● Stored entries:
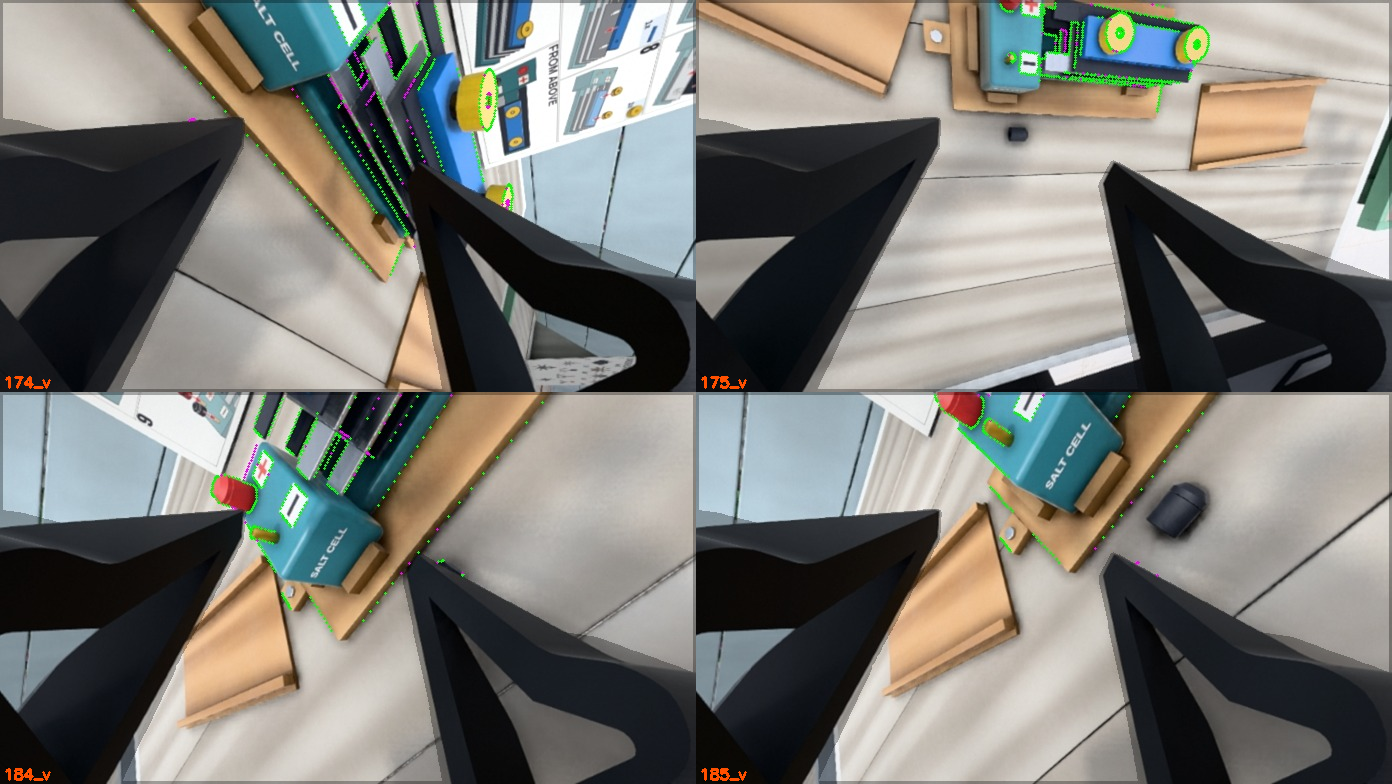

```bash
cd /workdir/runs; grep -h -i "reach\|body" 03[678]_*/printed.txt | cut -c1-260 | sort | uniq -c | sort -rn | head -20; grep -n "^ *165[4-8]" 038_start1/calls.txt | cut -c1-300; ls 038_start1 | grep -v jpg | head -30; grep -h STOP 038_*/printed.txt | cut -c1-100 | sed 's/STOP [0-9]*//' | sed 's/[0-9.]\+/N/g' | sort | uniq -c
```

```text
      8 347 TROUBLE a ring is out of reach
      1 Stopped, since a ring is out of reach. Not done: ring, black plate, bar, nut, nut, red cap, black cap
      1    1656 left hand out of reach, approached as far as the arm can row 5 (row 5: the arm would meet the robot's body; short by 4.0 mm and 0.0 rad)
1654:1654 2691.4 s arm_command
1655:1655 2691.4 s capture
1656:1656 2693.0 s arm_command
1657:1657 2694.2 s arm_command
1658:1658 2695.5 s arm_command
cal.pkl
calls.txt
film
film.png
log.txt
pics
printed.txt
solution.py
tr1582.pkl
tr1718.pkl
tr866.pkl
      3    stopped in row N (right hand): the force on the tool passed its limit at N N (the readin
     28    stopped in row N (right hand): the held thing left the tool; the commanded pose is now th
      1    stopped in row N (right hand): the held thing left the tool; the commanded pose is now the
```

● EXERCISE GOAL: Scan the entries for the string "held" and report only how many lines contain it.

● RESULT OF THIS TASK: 2